Shaun Garin Vandiver (born June 15, 1968) is a retired American college and professional basketball player and currently an assistant basketball coach for Weber State. Vandiver served as the head basketball coach at Emporia State University from 2011 to 2018. Born in Chicago, the Bolingbrook, Illinois native was selected 25th overall in the 1991 NBA draft, from Hutchinson Community College and the University of Colorado Boulder. A 6 ft 10 in, 240 lb power forward was also an outstanding basketball player in the European leagues in Italy (for Mangiaebevi Bologna in 1991–92 and Pfizer Reggio Calabria in 1994–95) and Spain (Caja Bilbao in 1995–96).

==College career==
Vandiver played one season for the Hutchinson Community College Blue Dragons, before transferring to the University of Colorado Boulder. He was the Big Eight Conference's rookie of the year in 1988, and was a two time First Team All Big 8 selection in 1990 and 1991. In his final season in 1990–91, he led Colorado to a third-place finish in the National Invitation Tournament. Prior to that, Colorado had not been to the National Invitation Tournament semifinals in 22 years. Vandiver was third on the Buffaloes' all-time scoring list until being surpassed in early 2008 by Richard Roby.

==Professional career==
Vandiver was selected 25th overall in the 1991 NBA draft by the Golden State Warriors, but did not play for them. He wound up playing the next nine years for various teams in Europe.

==Coaching career==
In April 2011, Vandiver was named the head men's basketball coach at Emporia State University. Previously in the 2010–11 season, Vandiver was an assistant to head coach Leon Rice at Boise State.
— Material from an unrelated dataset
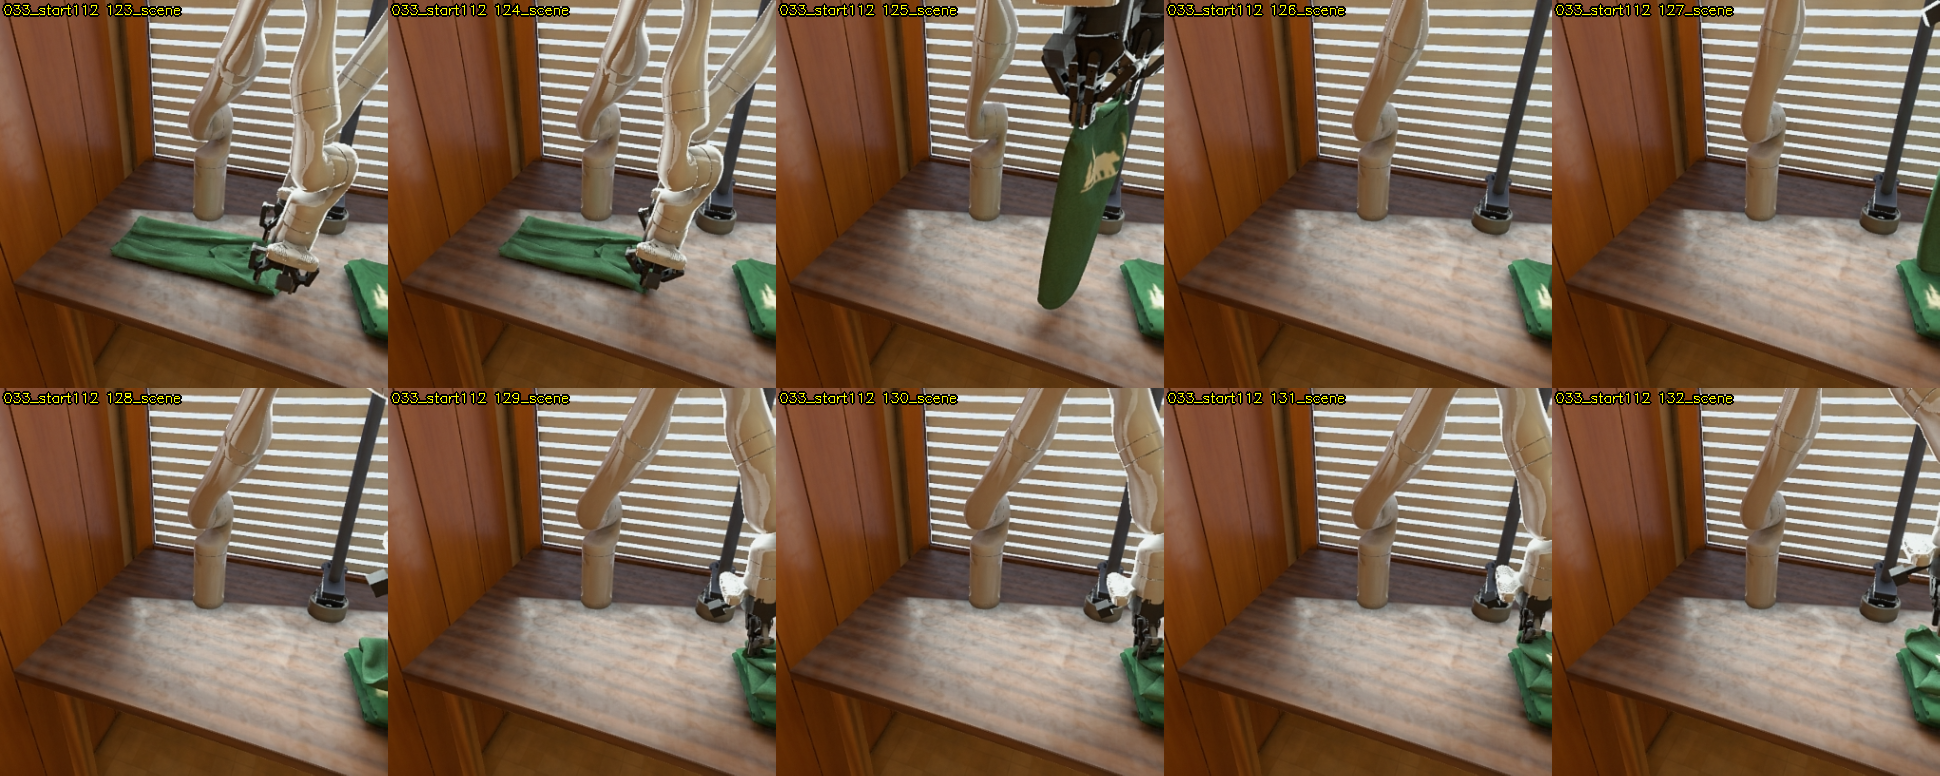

Prior to that he served as an assistant to Steve McClain (under whom he played at Hutchinson CC) at the University of Wyoming, a position he held since 2005. Vandiver was a graduate assistant coach with Wyoming in 2002–03, and a full-time assistant coach at Bowling Green in 2003–04, and Northern Colorado in 2004–05. Vandiver returned to Wyoming as an assistant coach in April 2018. On June 9, 2025, Vandiver was hired as an assistant coach at Weber State.

==Head coaching record==

Statistics overview
| Season | Team | Overall | Conference | Standing | Postseason |
Emporia State Hornets (MIAA) (2011–2018)
| 2011–12 | Emporia State | 9–18 | 5–17 |  |  |
| 2012–13 | Emporia State | 13–14 | 8–11 |  |  |
| 2013–14 | Emporia State | 18–13 | 10–10 |  |  |
| 2014–15 | Emporia State | 12–16 | 5–14 |  |  |
| 2015–16 | Emporia State | 13–16 | 10–12 |  |  |
| 2016–17 | Emporia State | 13–16 | 9–12 |  |  |
| 2017–18 | Emporia State | 9–19 | 4–15 |  |  |
| Emporia State: |  | 87–112 | 51–91 |  |  |  |  |  |
| Total: |  | 87–112 |  |  |  |  |  |  |  |
National champion Postseason invitational champion Conference regular season champion Conference regular season and conference tournament champion Division regular season champion Division regular season and conference tournament champion Conference tournament champion

==Personal==
Vandiver has five children with his wife Danielle.